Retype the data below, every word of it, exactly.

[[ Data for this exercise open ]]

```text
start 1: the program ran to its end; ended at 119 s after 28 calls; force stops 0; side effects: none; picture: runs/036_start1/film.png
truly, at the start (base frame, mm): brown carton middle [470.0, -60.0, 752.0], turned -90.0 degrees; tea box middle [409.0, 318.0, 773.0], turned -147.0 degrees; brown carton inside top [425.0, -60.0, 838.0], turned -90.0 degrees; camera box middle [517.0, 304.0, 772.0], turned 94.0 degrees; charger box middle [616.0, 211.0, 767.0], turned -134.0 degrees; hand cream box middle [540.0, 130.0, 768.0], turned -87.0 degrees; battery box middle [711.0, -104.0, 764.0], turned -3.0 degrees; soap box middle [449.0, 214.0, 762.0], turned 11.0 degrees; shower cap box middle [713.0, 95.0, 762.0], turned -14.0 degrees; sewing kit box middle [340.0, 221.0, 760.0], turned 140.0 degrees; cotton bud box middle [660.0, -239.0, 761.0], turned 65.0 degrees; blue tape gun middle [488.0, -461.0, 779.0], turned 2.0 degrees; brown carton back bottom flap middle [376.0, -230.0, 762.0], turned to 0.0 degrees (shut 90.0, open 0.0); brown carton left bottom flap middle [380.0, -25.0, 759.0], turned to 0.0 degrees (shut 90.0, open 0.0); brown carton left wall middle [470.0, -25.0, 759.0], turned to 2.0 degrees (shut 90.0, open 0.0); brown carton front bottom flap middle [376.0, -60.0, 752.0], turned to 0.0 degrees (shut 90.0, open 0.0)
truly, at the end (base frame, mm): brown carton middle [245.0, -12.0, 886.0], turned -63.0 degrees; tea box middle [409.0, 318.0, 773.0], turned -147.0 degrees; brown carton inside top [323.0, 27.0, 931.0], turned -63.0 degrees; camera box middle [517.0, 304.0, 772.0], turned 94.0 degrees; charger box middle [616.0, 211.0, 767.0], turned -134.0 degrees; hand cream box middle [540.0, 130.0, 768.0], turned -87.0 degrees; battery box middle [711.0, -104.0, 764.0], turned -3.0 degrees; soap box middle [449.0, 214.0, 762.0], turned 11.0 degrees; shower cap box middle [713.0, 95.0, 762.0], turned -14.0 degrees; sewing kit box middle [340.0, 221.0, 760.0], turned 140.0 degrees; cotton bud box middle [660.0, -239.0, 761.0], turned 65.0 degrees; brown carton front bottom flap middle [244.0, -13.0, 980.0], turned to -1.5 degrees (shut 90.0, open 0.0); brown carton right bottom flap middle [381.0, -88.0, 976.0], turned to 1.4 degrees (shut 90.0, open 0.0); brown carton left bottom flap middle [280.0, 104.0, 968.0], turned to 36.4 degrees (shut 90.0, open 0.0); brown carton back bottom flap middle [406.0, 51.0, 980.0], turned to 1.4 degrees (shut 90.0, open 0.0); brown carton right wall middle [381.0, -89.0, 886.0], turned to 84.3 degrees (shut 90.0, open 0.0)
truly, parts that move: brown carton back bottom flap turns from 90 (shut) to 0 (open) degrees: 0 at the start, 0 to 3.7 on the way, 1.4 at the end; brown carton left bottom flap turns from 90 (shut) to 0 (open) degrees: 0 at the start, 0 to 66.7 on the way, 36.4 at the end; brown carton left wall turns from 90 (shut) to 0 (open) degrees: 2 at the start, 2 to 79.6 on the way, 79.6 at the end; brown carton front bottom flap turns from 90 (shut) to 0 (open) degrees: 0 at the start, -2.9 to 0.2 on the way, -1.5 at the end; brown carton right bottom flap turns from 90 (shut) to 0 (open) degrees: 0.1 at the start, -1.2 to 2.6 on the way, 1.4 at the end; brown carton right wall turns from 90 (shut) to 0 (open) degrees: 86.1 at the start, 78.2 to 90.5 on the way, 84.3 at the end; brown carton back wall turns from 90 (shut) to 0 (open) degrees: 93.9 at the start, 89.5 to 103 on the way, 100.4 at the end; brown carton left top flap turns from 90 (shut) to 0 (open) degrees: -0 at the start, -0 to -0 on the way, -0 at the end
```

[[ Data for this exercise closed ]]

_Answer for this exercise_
```text
start 1: the program ran to its end; ended at 119 s after 28 calls; force stops 0; side effects: none; picture: runs/036_start1/film.png
truly, at the start (base frame, mm): brown carton middle [470.0, -60.0, 752.0], turned -90.0 degrees; tea box middle [409.0, 318.0, 773.0], turned -147.0 degrees; brown carton inside top [425.0, -60.0, 838.0], turned -90.0 degrees; camera box middle [517.0, 304.0, 772.0], turned 94.0 degrees; charger box middle [616.0, 211.0, 767.0], turned -134.0 degrees; hand cream box middle [540.0, 130.0, 768.0], turned -87.0 degrees; battery box middle [711.0, -104.0, 764.0], turned -3.0 degrees; soap box middle [449.0, 214.0, 762.0], turned 11.0 degrees; shower cap box middle [713.0, 95.0, 762.0], turned -14.0 degrees; sewing kit box middle [340.0, 221.0, 760.0], turned 140.0 degrees; cotton bud box middle [660.0, -239.0, 761.0], turned 65.0 degrees; blue tape gun middle [488.0, -461.0, 779.0], turned 2.0 degrees; brown carton back bottom flap middle [376.0, -230.0, 762.0], turned to 0.0 degrees (shut 90.0, open 0.0); brown carton left bottom flap middle [380.0, -25.0, 759.0], turned to 0.0 degrees (shut 90.0, open 0.0); brown carton left wall middle [470.0, -25.0, 759.0], turned to 2.0 degrees (shut 90.0, open 0.0); brown carton front bottom flap middle [376.0, -60.0, 752.0], turned to 0.0 degrees (shut 90.0, open 0.0)
truly, at the end (base frame, mm): brown carton middle [245.0, -12.0, 886.0], turned -63.0 degrees; tea box middle [409.0, 318.0, 773.0], turned -147.0 degrees; brown carton inside top [323.0, 27.0, 931.0], turned -63.0 degrees; camera box middle [517.0, 304.0, 772.0], turned 94.0 degrees; charger box middle [616.0, 211.0, 767.0], turned -134.0 degrees; hand cream box middle [540.0, 130.0, 768.0], turned -87.0 degrees; battery box middle [711.0, -104.0, 764.0], turned -3.0 degrees; soap box middle [449.0, 214.0, 762.0], turned 11.0 degrees; shower cap box middle [713.0, 95.0, 762.0], turned -14.0 degrees; sewing kit box middle [340.0, 221.0, 760.0], turned 140.0 degrees; cotton bud box middle [660.0, -239.0, 761.0], turned 65.0 degrees; brown carton front bottom flap middle [244.0, -13.0, 980.0], turned to -1.5 degrees (shut 90.0, open 0.0); brown carton right bottom flap middle [381.0, -88.0, 976.0], turned to 1.4 degrees (shut 90.0, open 0.0); brown carton left bottom flap middle [280.0, 104.0, 968.0], turned to 36.4 degrees (shut 90.0, open 0.0); brown carton back bottom flap middle [406.0, 51.0, 980.0], turned to 1.4 degrees (shut 90.0, open 0.0); brown carton right wall middle [381.0, -89.0, 886.0], turned to 84.3 degrees (shut 90.0, open 0.0)
truly, parts that move: brown carton back bottom flap turns from 90 (shut) to 0 (open) degrees: 0 at the start, 0 to 3.7 on the way, 1.4 at the end; brown carton left bottom flap turns from 90 (shut) to 0 (open) degrees: 0 at the start, 0 to 66.7 on the way, 36.4 at the end; brown carton left wall turns from 90 (shut) to 0 (open) degrees: 2 at the start, 2 to 79.6 on the way, 79.6 at the end; brown carton front bottom flap turns from 90 (shut) to 0 (open) degrees: 0 at the start, -2.9 to 0.2 on the way, -1.5 at the end; brown carton right bottom flap turns from 90 (shut) to 0 (open) degrees: 0.1 at the start, -1.2 to 2.6 on the way, 1.4 at the end; brown carton right wall turns from 90 (shut) to 0 (open) degrees: 86.1 at the start, 78.2 to 90.5 on the way, 84.3 at the end; brown carton back wall turns from 90 (shut) to 0 (open) degrees: 93.9 at the start, 89.5 to 103 on the way, 100.4 at the end; brown carton left top flap turns from 90 (shut) to 0 (open) degrees: -0 at the start, -0 to -0 on the way, -0 at the end
```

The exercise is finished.